David Friedman getting it wrong on Bork & Landsburg

Steve Landsburg, the enfant terrible of Demotic, Joe-the-Fox-News-watching-Plumber, Economics, posted some typically distasteful and speciously argued entries to his blog on the subject of the Stuebenville rape. David Friedman, the son of the illustrious Rose & Milton, came to Landsburg’s defence in a series of blog posts which made the astonishing claim that there was something philosophically interesting in what Landsburg had written.

Was Friedman right?

Briefly- No.
Both the Law and Moral Intuition are unambiguous in determining that the State and/or Community takes guardianship of a person who lacks competence and is duty bound to take action against any transgression of that person’s rights. It is of the essence of both Property and ‘Natural’ rights that they do not cease to exist in the absence or incapacity of the owner. If this weren’t true, deontics would be as impossible a project, for rational Public Discourse, as Witchcraft or Vodoo. This being the case, for deontics not to be empty it must minimally be the case that a deontically legitimate State and or Community has an over riding duty to punish transgression of rights otherwise unenforceable by reason of absence or incompetence of the agent concerned.

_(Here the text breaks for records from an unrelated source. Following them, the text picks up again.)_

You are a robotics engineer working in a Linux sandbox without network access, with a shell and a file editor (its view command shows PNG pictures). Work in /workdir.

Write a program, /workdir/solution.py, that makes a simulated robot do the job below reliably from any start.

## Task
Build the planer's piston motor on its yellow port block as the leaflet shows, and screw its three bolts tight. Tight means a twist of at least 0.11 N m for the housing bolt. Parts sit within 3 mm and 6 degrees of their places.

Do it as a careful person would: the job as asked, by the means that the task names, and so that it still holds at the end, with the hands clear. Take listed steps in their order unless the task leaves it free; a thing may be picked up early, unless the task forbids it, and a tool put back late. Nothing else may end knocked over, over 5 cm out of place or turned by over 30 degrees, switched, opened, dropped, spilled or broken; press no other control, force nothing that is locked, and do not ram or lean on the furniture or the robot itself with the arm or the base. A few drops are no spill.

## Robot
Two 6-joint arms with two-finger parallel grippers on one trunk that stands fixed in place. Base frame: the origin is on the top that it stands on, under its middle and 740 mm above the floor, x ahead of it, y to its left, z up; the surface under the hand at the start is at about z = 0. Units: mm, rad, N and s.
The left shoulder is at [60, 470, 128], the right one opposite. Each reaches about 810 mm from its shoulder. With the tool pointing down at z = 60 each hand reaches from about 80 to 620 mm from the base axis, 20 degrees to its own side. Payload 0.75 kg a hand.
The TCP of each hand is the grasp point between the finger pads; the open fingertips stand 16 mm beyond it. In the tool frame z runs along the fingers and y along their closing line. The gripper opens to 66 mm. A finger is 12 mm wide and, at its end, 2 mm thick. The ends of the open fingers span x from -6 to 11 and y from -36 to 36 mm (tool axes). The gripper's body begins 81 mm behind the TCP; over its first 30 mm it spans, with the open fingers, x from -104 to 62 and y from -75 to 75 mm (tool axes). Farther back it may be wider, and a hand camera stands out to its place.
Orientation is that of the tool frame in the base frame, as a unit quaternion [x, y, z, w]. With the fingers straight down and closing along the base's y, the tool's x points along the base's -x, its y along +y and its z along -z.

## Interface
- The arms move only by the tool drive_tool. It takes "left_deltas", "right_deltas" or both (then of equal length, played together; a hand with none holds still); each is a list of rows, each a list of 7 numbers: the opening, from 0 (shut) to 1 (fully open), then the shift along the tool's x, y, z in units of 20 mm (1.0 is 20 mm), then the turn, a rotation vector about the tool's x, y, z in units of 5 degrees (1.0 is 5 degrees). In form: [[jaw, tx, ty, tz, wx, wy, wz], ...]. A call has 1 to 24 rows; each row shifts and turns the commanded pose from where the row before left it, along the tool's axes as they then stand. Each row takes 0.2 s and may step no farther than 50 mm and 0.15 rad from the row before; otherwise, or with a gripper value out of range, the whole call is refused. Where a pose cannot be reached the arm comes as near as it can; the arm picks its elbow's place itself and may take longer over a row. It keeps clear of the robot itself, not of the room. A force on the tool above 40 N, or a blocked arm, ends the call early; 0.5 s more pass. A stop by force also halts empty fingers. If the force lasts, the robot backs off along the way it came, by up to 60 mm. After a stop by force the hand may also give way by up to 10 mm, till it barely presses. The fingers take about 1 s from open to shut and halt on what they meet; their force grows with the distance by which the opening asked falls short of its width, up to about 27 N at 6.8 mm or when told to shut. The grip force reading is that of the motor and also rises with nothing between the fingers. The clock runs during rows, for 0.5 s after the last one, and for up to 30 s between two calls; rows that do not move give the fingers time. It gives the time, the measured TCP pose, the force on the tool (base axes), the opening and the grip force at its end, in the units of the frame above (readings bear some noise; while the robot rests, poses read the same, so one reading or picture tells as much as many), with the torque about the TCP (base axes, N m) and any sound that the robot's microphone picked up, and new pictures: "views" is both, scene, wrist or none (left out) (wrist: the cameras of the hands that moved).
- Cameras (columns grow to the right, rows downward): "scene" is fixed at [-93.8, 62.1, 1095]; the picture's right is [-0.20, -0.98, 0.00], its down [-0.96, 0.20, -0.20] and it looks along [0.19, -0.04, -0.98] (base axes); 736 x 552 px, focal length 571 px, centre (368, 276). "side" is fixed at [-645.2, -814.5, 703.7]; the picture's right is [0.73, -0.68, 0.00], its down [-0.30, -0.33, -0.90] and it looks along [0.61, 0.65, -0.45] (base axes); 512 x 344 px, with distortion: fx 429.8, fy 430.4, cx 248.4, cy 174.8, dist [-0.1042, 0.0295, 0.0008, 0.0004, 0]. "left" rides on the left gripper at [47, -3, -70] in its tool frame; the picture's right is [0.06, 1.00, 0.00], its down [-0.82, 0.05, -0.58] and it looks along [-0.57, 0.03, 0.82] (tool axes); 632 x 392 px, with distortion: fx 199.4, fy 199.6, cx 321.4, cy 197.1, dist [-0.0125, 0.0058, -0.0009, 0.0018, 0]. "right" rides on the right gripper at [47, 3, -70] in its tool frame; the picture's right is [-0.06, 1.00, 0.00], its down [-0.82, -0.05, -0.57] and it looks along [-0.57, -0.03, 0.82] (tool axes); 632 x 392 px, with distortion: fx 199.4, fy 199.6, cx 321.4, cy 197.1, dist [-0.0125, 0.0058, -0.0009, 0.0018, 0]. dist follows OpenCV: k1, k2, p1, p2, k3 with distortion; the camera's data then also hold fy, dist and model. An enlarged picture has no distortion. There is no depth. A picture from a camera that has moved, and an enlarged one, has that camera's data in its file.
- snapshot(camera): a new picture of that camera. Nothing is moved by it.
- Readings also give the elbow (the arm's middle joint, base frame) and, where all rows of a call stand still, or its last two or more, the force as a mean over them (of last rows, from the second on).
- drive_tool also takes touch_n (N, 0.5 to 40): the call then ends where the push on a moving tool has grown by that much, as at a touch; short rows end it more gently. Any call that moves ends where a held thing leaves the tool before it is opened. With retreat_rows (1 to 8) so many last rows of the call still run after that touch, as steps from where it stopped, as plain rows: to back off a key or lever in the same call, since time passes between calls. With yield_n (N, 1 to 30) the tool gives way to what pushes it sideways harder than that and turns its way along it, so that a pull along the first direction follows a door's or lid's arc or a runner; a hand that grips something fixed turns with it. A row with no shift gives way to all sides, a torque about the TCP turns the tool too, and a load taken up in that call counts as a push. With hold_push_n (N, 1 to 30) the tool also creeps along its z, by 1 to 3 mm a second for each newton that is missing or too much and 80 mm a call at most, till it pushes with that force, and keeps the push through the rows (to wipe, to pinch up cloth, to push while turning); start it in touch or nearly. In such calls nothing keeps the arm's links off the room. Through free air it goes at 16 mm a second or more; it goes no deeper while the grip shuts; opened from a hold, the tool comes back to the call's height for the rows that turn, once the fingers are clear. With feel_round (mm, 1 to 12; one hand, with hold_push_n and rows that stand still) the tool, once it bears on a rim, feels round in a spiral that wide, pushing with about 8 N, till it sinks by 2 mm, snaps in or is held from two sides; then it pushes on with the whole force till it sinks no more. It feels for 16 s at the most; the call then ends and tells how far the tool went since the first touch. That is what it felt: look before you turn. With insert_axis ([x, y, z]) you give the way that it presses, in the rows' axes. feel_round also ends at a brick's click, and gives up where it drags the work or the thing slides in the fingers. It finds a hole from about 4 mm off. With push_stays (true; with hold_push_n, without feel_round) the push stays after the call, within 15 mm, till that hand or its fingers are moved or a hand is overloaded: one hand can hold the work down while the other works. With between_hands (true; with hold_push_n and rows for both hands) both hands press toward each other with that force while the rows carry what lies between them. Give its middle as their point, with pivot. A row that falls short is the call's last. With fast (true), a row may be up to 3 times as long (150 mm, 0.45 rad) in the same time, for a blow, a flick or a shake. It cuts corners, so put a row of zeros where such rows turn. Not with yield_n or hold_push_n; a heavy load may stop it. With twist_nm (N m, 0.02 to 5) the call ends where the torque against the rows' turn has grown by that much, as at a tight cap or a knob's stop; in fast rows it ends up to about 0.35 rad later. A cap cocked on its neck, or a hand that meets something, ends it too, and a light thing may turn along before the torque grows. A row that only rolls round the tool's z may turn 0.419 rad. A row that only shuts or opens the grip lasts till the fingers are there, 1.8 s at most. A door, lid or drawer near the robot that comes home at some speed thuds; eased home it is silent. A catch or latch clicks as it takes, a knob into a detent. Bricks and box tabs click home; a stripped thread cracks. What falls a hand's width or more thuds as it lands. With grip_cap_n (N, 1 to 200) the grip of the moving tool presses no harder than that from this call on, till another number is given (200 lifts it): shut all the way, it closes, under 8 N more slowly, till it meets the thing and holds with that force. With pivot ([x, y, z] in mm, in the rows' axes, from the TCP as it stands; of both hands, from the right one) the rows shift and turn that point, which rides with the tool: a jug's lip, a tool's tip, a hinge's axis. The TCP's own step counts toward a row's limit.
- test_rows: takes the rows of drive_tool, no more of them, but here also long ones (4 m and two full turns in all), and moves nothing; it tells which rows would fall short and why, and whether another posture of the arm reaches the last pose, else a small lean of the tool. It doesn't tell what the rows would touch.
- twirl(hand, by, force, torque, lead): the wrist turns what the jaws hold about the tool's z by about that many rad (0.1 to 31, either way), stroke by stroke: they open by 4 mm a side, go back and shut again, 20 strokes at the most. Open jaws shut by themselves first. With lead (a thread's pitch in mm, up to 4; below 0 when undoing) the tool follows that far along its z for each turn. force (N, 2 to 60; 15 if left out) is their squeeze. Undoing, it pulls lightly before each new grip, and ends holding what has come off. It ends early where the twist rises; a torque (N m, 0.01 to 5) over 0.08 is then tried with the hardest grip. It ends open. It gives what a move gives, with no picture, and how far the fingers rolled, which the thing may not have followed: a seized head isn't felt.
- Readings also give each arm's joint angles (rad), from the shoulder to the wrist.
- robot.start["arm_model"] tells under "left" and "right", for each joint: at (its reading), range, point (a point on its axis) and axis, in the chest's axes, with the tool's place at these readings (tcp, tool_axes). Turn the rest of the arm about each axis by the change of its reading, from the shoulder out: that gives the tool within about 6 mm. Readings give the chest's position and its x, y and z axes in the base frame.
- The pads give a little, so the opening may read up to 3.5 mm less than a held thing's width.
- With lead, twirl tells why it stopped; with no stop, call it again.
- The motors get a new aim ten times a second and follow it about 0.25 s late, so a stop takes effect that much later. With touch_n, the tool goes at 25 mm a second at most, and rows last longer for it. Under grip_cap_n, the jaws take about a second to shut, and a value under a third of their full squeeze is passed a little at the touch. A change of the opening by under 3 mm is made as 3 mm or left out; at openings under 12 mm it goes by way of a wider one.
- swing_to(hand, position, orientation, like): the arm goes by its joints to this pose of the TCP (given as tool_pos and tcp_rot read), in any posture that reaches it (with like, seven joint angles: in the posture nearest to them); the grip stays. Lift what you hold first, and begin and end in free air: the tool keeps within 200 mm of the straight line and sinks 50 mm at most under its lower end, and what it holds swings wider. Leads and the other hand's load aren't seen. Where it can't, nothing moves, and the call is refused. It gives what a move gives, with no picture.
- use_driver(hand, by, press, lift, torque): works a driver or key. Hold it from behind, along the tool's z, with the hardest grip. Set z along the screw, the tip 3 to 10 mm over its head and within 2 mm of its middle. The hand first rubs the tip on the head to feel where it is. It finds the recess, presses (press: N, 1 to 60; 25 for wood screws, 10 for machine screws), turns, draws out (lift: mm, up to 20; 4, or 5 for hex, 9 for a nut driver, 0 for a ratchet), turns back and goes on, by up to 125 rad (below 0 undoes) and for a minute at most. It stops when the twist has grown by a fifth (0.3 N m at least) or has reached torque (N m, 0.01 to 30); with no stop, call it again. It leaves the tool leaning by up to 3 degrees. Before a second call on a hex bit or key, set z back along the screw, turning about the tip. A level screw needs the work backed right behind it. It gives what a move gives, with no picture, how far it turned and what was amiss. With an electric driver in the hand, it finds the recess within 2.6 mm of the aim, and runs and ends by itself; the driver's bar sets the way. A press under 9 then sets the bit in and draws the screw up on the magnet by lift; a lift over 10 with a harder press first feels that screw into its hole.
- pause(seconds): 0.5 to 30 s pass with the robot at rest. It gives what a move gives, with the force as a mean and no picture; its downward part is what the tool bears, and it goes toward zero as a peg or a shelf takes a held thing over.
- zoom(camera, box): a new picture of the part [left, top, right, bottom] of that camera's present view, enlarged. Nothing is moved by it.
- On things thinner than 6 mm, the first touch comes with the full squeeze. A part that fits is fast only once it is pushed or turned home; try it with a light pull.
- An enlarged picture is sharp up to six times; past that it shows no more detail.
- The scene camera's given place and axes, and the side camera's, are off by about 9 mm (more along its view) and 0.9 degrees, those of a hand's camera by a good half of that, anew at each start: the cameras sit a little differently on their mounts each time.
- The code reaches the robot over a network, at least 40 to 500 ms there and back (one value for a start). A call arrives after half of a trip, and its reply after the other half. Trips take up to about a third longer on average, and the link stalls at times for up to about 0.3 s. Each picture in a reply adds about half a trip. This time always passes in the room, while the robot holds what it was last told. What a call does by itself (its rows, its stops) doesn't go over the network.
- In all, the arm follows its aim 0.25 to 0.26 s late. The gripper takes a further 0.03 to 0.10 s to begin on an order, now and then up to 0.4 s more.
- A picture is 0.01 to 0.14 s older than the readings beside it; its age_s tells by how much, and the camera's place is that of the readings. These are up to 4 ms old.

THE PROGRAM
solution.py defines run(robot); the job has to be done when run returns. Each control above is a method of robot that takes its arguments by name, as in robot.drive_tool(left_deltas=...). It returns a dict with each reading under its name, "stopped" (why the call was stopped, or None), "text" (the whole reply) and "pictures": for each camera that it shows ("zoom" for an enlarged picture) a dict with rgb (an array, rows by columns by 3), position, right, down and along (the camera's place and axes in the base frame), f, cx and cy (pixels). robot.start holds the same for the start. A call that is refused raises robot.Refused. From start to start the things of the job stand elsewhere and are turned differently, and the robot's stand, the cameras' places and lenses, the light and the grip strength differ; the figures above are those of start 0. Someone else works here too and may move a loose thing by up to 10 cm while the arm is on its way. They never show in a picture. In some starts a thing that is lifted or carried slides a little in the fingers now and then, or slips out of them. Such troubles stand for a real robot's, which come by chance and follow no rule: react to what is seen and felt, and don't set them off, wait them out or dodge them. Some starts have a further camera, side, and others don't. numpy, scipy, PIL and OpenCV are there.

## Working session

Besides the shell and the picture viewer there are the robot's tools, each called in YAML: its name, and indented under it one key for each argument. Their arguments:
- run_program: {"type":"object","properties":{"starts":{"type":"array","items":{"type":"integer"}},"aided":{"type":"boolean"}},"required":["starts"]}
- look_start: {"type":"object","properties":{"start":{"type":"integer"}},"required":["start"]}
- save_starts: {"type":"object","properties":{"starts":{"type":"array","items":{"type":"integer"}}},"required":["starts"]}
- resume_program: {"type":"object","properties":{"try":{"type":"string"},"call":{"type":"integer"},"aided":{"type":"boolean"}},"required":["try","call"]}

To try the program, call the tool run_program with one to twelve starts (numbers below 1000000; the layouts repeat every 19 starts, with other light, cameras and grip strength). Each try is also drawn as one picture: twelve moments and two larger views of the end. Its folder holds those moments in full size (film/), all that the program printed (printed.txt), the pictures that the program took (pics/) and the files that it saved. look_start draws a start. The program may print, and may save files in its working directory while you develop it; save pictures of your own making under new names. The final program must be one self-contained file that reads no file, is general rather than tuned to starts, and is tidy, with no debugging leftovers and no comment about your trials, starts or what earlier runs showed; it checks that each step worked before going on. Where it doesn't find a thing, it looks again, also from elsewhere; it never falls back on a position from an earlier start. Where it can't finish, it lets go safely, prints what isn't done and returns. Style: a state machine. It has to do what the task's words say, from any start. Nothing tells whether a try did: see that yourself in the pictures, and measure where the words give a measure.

Yet, it is a fact that Friedman has argued differently. What were his arguments?

Turning to his first post on the topic, we find he makes the following claims

1) that there is some similarity between some argument to be found in Landsburg’s post and a principle enunciated in an essay by the Originalist legal scholar Robert Bork.

2) that the conjunction of Bork’s essay and Landsburg’s post somehow raises the bogey that the ‘libertarian principle that I have a right to engage in what Mill referred to as self-regarding actions, actions that only affect me, is either false or empty.’

3) That there is in Law or lay Moral intuition some distinction between physical and mental harm. Friedman writes ‘“knowledge that pains you” isn’t injury in the same sense as causing you to get cancer is.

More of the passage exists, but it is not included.